From understanding the Universe to taming fusion, Eugenie Samuel reports on physicists' latest steps towards their most ambitious goals

LIGO, the worldwide network of gravitational wave detectors, has found nothing on its first pass. But that’s not necessarily a failure – the negative result means that for the first time, astronomers can put upper limits on the number of violent, space-twisting events happening in our galactic backyard. “This shows that LIGO can do real astrophysics,” says team analyst Jolien Creighton from the University of Wisconsin at Milwaukee.

Einstein predicted that objects moving through space would create gravitational waves that disturb the fabric of space-time. These waves would come from neutron stars spiralling in and merging, for example, or the fallout from astrophysical explosions such as supernovae, hums from asymmetrical pulsars, and background static left over from gravitational explosions in the early Universe.

But the waves are so faint that even catastrophic events like these would produce just the faintest whisper back here on Earth. LIGO, which links detectors at Hanford and Livingstone in the US and at Hannover in Germany is the first experiment to stand any chance of detecting them. The detectors work by splitting a laser beam into two parts and sending them along paths at right angles to each other before recombining them. If a gravitational wave ripples past Earth, it will warp space-time in the direction it is coming from, changing the relative lengths of the different paths and altering the interference pattern produced when the beam is recombined.

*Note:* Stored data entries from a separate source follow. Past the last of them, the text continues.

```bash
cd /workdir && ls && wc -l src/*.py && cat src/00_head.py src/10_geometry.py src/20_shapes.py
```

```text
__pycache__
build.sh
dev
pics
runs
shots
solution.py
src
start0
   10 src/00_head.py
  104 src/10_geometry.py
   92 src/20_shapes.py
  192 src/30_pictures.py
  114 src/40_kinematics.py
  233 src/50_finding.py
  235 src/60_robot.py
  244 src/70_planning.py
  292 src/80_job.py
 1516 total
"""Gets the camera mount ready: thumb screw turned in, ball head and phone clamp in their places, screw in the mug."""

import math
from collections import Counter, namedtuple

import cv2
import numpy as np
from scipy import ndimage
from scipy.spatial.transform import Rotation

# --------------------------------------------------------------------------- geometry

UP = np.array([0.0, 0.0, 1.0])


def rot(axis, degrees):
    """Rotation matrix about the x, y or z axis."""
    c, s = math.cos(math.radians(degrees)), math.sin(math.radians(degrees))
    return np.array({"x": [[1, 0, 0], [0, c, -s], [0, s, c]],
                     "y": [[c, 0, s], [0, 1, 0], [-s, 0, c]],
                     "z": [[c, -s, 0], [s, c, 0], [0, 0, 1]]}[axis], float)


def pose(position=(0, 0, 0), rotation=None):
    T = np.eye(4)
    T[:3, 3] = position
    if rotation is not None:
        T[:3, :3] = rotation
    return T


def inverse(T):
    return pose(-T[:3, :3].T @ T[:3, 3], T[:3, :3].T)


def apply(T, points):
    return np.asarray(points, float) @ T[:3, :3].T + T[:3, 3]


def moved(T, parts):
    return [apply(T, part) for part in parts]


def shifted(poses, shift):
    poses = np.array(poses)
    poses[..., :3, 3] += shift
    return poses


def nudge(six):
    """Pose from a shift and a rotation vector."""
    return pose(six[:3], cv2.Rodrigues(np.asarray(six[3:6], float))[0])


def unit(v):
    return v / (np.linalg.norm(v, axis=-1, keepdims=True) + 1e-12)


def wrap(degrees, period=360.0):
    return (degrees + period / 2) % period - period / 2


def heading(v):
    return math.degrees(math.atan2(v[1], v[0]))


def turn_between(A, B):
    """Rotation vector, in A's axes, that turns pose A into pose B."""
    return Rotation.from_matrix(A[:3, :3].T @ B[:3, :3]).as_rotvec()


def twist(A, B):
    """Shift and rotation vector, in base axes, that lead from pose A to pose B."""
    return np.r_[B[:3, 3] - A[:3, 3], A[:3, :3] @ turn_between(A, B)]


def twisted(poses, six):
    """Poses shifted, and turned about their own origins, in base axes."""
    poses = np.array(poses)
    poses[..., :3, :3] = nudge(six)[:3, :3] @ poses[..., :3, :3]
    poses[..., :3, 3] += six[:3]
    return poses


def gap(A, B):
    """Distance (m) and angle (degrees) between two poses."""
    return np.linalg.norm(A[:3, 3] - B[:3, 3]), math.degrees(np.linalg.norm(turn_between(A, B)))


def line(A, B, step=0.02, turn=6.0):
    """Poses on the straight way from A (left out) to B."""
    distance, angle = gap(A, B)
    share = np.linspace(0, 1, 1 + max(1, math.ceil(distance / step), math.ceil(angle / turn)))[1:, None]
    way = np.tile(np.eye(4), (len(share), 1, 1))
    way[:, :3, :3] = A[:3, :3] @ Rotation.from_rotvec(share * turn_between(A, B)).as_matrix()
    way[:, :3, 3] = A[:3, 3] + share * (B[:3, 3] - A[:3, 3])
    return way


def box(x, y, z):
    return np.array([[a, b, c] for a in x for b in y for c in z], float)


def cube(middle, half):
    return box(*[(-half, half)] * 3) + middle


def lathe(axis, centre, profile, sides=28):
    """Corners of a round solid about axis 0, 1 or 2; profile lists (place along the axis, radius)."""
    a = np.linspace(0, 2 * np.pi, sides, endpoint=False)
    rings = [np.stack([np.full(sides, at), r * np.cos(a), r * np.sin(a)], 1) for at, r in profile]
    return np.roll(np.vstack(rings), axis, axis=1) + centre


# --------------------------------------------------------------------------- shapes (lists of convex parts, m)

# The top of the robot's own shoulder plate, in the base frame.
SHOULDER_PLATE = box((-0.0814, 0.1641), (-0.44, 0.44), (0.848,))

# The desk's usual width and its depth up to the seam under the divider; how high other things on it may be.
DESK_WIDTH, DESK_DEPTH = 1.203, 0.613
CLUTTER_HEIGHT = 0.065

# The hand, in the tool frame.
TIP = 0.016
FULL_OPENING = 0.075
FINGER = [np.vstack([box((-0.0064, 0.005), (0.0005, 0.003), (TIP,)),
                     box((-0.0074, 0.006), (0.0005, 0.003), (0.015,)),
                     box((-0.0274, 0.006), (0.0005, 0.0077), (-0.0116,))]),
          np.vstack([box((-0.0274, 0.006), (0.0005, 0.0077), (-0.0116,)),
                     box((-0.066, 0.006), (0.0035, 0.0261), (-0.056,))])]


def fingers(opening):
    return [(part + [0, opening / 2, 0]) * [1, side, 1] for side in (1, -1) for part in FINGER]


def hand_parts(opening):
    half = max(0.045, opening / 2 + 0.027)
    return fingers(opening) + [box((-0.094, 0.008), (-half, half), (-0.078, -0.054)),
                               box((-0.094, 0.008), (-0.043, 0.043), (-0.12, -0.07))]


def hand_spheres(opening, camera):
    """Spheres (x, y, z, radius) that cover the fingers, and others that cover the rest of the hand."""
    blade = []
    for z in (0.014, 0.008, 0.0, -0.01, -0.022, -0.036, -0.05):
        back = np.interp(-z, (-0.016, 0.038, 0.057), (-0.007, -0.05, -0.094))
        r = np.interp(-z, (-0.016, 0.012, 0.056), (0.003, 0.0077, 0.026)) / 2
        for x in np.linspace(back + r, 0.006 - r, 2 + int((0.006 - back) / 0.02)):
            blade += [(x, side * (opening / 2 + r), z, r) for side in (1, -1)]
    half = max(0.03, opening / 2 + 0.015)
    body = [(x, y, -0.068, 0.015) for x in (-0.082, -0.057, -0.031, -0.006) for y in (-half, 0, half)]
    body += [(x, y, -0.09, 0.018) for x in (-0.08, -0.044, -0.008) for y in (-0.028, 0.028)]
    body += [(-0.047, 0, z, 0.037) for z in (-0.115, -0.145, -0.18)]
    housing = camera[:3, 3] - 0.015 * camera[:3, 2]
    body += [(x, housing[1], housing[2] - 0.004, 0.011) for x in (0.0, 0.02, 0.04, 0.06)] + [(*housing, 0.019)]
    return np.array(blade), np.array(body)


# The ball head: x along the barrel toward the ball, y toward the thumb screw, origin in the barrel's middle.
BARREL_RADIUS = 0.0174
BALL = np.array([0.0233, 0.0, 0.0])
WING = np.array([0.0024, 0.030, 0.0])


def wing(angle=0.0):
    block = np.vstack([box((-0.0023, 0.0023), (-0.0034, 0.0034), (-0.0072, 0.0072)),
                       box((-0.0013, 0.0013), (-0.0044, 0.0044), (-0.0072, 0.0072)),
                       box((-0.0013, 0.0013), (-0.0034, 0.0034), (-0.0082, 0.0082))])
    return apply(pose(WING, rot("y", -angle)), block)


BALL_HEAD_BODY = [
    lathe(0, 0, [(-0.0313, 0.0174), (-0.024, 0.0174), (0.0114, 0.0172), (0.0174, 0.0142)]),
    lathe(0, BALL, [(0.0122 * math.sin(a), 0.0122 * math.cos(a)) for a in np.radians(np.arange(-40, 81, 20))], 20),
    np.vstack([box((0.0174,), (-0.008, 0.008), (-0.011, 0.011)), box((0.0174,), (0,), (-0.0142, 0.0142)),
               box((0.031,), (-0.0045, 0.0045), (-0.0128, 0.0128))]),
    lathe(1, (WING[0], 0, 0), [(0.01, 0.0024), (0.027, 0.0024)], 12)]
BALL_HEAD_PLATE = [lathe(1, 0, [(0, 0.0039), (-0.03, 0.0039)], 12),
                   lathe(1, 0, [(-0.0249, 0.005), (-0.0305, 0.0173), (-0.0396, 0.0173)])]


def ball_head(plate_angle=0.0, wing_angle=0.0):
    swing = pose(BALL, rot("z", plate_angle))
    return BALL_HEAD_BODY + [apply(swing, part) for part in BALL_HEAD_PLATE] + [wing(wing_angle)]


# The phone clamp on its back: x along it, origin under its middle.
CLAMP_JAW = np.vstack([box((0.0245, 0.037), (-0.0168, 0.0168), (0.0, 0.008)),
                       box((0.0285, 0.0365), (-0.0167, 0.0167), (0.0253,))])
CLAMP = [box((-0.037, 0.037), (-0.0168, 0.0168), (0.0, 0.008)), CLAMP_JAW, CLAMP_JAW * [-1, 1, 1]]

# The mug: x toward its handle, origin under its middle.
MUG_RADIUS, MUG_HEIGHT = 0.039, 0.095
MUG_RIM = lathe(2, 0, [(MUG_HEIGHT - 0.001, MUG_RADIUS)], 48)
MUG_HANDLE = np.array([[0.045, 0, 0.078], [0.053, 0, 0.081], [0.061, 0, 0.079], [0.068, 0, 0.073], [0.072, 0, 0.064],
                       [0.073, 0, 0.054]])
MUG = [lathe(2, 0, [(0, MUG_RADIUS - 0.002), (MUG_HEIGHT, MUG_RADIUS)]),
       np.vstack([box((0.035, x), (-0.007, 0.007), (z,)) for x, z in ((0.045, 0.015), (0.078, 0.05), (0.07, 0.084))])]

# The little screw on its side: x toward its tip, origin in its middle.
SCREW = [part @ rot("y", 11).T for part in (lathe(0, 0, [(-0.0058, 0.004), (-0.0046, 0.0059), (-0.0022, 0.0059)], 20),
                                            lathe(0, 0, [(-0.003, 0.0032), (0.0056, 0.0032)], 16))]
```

How far LIGO can see depends on the strength of the signal, but at its current sensitivity it should be able to see neutron stars or black holes colliding as far away as the large and small magellanic clouds, just beyond our galaxy (see Graphic). The experiment ran for 17 days last August, and found no evidence for gravitational waves. These first results have allowed researchers to calculate that the Milky Way must be home to less than 164 such mergers per year. The negative result also sets a limit of fewer than 1.4 bursts, such as supernovae, in our Galaxy per day.

First results on gravity waves

Unfortunately those numbers don’t tell astronomers much that is new. They only expect to see between 1 and 100 mergers per hundred thousand galaxies. And we know there is only one supernova in our Galaxy every 30 years or so – although the burst limit does also apply to other poorly understood explosions such as gamma-ray bursts. The fact that LIGO didn’t pick up any static from the early Universe enables researchers to say only that the energy carried by gravitational waves must be less than 72.4 times the total amount of energy in the Universe.

Even so, the successful first run is an important proof of principle, made more hopeful by the fact that the machine was running at only a hundredth of its intended sensitivity. Modifications made to the mirrors that channel the laser light in the last few months have led to a tenfold increase for the second run, due to finish next week. The team expects another tenfold increase by 2006, giving LIGO a view of thousands of galaxies. And that will finally bring them within kissing distance of the range at which astronomers expect to see something.

But the only way to be certain of detecting gravitational waves – if they are out there – is to stump up more cash. A $100 million upgrade to LIGO should reach well into the expected range of gravitational wave activity by 2012.